$\ell^\infty$-cohomology: amenability, relative hyperbolicity, isoperimetric inequalities and undecidability
Francesco Milizia
TL;DR
This work extends $\ell^\infty$-cohomology to contexts without finiteness restrictions by defining $H_{(\infty)}^\bullet(G;V)=H^\bullet(G;\ell^\infty(G,V))$ and relating it to spaces via cochains bounded on orbits. It establishes a sharp amenability criterion via injectivity of comparison maps and generalizes Mineyev’s hyperbolicity characterization to relative settings, while linking $\ell^\infty$-cohomology to linear isoperimetric inequalities. The authors also develop relative $\ell^\infty$-cohomology for group pairs, prove strong vanishing results for relatively hyperbolic pairs, and demonstrate undecidability results for computing $\ell^\infty$-cohomology in all positive degrees. An appendix provides a de Rham-type theorem for $\ell^\infty$-cohomology, reinforcing the geometric and analytic robustness of the theory.
Abstract
We revisit Gersten's $\ell^\infty$-cohomology of groups and spaces, removing the finiteness assumptions required by the original definition while retaining its geometric nature.
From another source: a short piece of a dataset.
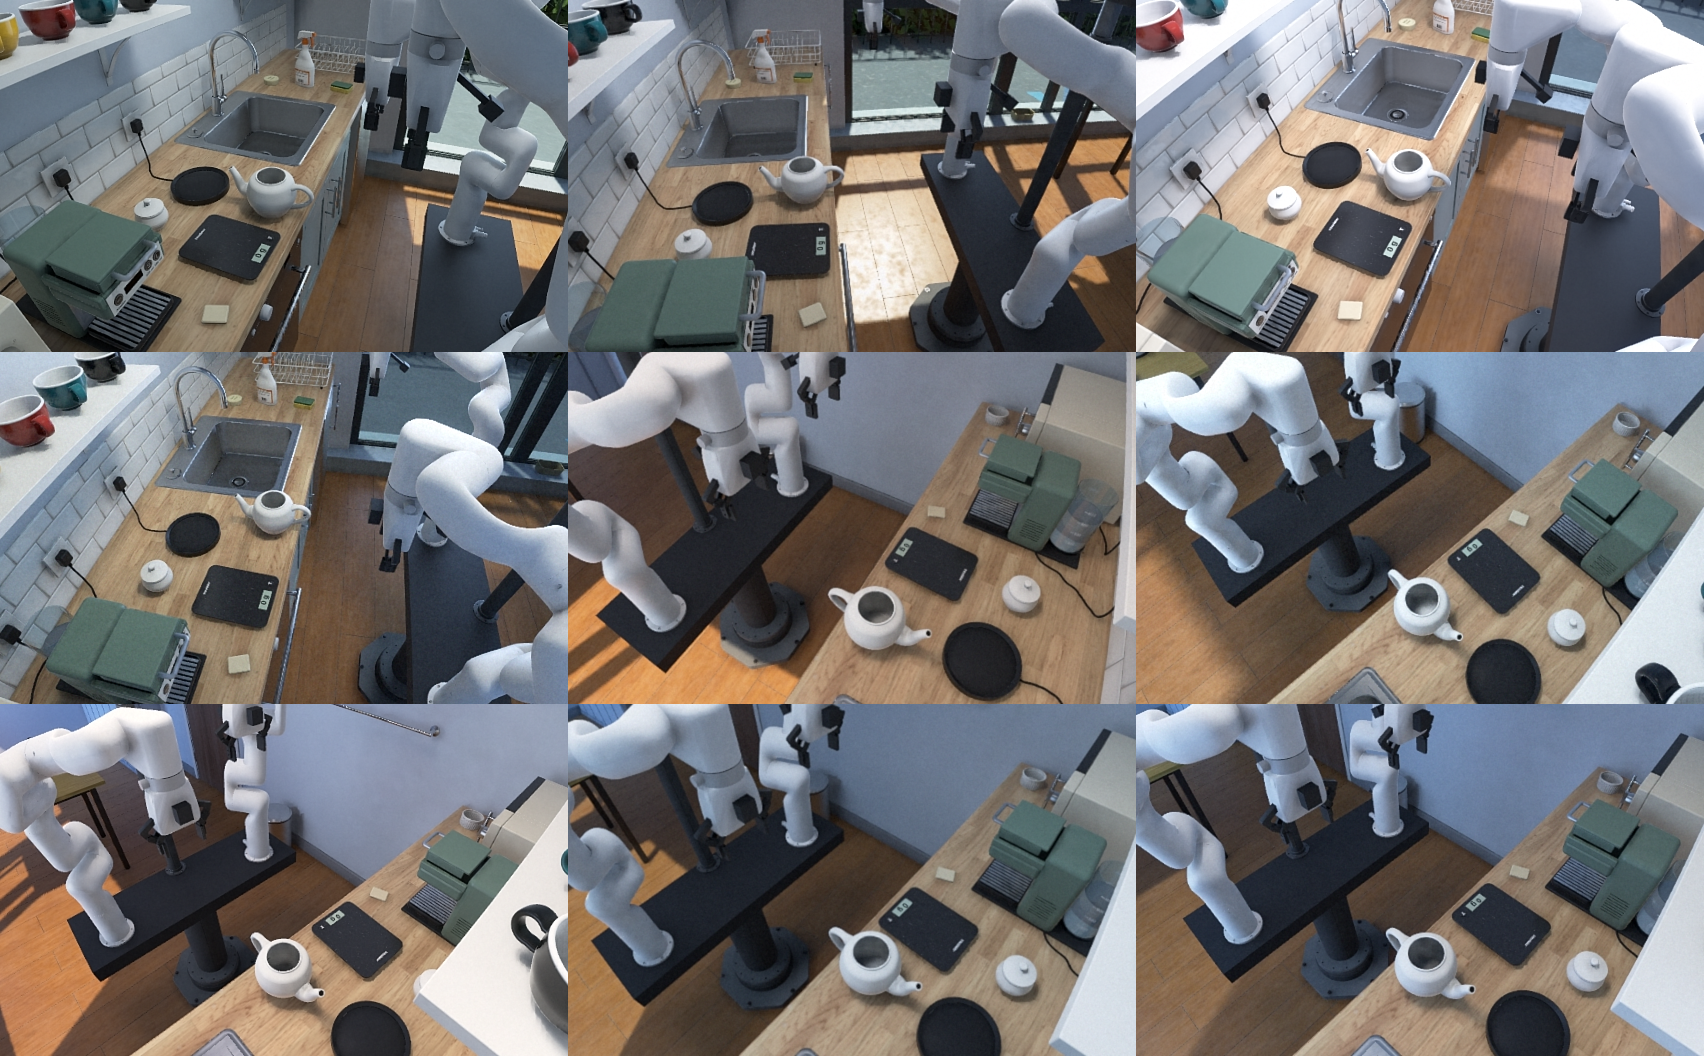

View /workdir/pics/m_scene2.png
Mirroring the corresponding results in bounded cohomology, we provide a characterization of amenable groups using $\ell^\infty$-cohomology, and generalize Mineyev's characterization of hyperbolic groups via $\ell^\infty$-cohomology to the relative setting. We then describe how $\ell^\infty$-cohomology is related to isoperimetric inequalities. We also consider some algorithmic problems concerning $\ell^\infty$-cohomology and show that they are undecidable. In an appendix, we prove a version of the de Rham's theorem in the context of $\ell^\infty$-cohomology.